Hours melted into hours. Day, night had no separate meaning. As a small company we had to struggle to survive and miraculously we were given a research project. A project to create Ghat signages for Varanasi. We were elated. But the euphoria of course was short-lived. Books couldn’t be couriered, libraries were closed, we couldn’t travel to the city. How were we supposed to complete our project? A frantic scramble over phone diaries got us connected with scholars like Rana PB Singh and journalists of repute who helped us to get started. We traveled through our mind’s eyes pouring over hundreds of pages of scanned material. We traveled across the timeline and felt liberated even when trapped within the four walls. Mythology, history, politics and culture of Varanasi coloured my days and nights.

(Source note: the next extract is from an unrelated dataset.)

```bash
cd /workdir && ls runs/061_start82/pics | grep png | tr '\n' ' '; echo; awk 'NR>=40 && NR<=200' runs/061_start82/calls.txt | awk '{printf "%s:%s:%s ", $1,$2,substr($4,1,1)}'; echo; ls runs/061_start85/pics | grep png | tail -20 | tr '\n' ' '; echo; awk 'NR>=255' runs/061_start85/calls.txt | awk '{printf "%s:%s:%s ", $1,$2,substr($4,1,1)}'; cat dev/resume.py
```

A human mind is a fantastic piece of creation. Somewhere I had read a long time back that when stretched, supposedly it can go to the moon and come back. Literal? Metaphorical? Let’s not contest. But ironically, when we were physically trapped, our minds started whirling. Journeying. I who hated anything digital and whose brains came to a lockdown when approached by a screen had to re-adjust, re-learn and re-fashion. Within a week of the lockdown, I, along with the company I worked for, ideated a digital festival. A festival of storytelling. Hundreds of people came together. As audience, as storytellers. It kept growing. Over phones we connected to folk artists who negotiated with Facebook and phone screens for the first time. Seated in Manhattan, one could hear the beats of a runja artist from an unknown village of Telengana. Such was the power of the internet. We connected to celebrities like Adil Hussain, Mir, Indira Varma (GOT fame) and were chatting with them about the perils of lockdown like long lost friends. Because, all of us were in that same boat. All were reaching out with the same need. A need to connect. Logon Ka Folk Log, a digital storytelling festival connected 5 lakh hearts. Today, I can proudly say it was my baby. An idea that germinated out of a locked down artist’s mind.
And that’s when I realised creativity cannot be locked down. I realised that the human body is a cage but the mind is a bird which is like Phoenix. It can rise again and again from any ash it is reduced to. And I started dancing. Practicing. The drawing room became my stage. The curtains were my backdrop. The screen was my audience. Choreography had to be re-imagined to suit the new proscenium. Angles had to be flattened. Diagonals had to be straightened. We re-aligned ourselves yet again. We moved from temple to proscenium to camera.
And today, when we all emerge out of that year of learning, tottering back to normalcy I can only say I carry with me the lessons to be grateful. The lessons to realise I am Hercules. Lessons that my mind dances as much as my body. The lessons to understand in the words of one of my favourite novelists, “Nothing Lasts Forever”.
Arupa Lahiry is a well-known Bharatanatyam Dancer and is empanelled with the Indian Council of Cultural Relations (ICCR), Doordarshan, Delhi and Ministry of Culture, Government of India. She has toured all over the world in capacity of a dancer, teacher, choreographer and director. An MPhil in English, Arupa has been awarded two prestigious fellowships, by the TATA Group (2013-14) and also from the Ministry of Culture(2017-19: Junior Fellowship) to work on various aspects of Bharatanatyam and Indian art.
Arupa takes pride in being part of SPICMACAY and CCRT and taking her art to all the nooks and corners of India. Currently, she is also the head content strategist for Folklogue Studios, spearheading various projects which are socially, culturally and historically relevant.